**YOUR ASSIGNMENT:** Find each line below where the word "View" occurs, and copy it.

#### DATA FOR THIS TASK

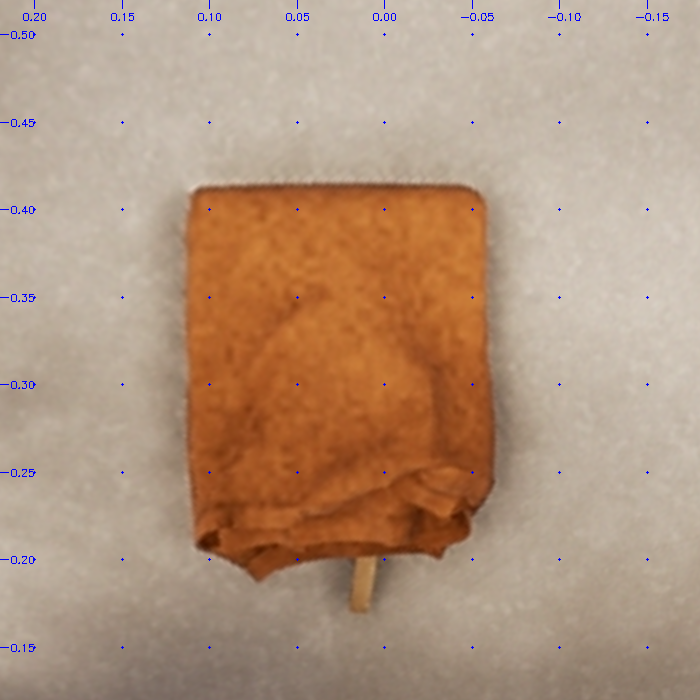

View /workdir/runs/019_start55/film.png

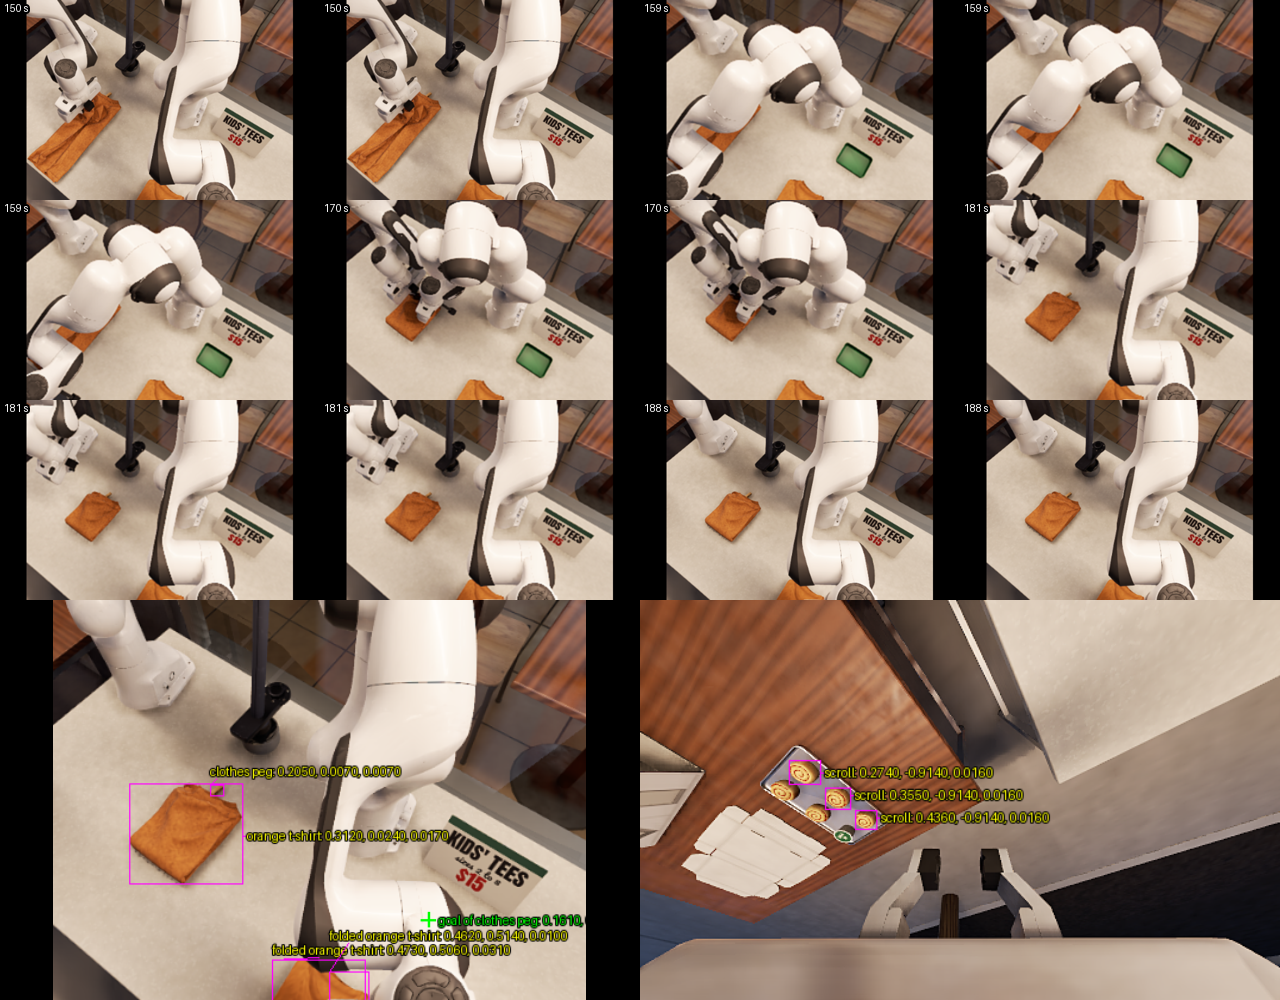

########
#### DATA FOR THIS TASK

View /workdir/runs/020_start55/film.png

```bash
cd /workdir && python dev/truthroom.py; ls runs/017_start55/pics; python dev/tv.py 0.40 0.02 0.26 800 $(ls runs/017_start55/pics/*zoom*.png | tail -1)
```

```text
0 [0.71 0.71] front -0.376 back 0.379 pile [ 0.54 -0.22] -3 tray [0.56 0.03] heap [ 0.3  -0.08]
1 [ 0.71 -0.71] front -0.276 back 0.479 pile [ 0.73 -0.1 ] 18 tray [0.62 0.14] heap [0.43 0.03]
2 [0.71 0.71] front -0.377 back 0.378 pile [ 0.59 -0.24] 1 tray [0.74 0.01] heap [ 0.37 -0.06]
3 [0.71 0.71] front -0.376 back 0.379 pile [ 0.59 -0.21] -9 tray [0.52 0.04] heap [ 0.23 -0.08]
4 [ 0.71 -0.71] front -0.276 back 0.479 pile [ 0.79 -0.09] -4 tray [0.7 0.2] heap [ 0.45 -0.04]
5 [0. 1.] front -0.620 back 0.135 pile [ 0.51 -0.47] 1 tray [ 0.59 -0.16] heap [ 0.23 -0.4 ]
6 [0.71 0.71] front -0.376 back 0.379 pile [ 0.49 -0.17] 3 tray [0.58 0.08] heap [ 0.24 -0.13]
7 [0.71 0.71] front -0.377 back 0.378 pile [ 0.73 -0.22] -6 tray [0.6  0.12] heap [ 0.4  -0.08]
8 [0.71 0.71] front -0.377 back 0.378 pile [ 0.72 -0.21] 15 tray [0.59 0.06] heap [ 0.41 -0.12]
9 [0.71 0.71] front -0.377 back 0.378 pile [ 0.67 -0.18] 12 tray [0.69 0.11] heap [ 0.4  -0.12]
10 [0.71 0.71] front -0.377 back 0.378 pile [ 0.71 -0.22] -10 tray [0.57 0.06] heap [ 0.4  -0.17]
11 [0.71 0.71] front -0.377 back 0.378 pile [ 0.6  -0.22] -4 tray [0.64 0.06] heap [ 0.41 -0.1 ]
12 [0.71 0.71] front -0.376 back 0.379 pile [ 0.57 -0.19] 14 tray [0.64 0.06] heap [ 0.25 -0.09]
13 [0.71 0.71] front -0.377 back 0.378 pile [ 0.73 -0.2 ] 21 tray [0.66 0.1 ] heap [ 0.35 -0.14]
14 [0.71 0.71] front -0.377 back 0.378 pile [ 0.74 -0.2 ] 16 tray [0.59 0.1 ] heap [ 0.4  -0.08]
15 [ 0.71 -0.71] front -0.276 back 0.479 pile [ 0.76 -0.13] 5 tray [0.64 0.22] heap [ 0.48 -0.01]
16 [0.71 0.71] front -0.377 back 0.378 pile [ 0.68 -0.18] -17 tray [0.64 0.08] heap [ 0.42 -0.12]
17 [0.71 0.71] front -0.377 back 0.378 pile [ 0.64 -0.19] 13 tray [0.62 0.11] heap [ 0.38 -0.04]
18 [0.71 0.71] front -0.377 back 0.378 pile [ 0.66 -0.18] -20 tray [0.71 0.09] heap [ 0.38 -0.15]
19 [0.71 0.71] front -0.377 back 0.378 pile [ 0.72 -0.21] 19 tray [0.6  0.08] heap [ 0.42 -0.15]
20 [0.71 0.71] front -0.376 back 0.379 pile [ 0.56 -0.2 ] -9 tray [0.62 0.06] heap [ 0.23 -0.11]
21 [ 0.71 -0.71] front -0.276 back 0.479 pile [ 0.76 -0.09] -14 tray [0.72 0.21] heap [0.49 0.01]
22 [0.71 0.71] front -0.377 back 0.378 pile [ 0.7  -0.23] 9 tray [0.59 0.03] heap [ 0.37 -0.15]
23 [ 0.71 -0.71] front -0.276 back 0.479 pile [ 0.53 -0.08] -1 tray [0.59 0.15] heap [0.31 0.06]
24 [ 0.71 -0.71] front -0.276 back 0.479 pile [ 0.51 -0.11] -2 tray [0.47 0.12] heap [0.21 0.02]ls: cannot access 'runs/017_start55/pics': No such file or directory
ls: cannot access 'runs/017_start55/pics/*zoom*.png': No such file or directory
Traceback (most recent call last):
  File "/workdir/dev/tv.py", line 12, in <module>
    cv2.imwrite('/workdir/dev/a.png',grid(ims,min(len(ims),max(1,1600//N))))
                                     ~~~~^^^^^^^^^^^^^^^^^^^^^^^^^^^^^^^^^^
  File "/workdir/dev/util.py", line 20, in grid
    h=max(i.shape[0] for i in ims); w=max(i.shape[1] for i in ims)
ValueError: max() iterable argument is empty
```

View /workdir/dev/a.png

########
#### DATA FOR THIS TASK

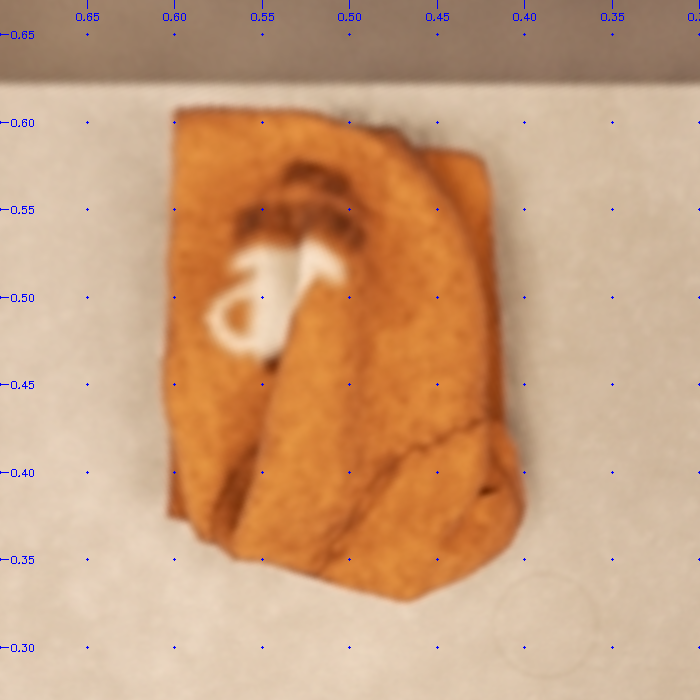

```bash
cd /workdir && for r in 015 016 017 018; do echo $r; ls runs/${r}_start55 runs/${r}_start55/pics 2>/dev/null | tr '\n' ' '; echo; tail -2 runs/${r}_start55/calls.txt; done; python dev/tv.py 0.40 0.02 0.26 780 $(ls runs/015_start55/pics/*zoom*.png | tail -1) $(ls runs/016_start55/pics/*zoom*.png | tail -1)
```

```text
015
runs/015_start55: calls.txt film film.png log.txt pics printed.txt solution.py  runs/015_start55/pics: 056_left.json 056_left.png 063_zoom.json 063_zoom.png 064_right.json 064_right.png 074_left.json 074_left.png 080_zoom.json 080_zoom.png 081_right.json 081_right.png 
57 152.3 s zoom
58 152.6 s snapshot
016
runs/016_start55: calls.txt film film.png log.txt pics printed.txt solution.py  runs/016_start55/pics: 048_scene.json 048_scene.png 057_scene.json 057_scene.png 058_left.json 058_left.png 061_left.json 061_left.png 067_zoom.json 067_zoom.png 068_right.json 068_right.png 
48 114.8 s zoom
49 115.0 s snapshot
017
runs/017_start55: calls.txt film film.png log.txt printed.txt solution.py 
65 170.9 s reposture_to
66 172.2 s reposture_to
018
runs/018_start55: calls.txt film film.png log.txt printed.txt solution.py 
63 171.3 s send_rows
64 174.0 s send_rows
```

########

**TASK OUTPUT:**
View /workdir/runs/019_start55/film.png
View /workdir/runs/020_start55/film.png
View /workdir/dev/a.png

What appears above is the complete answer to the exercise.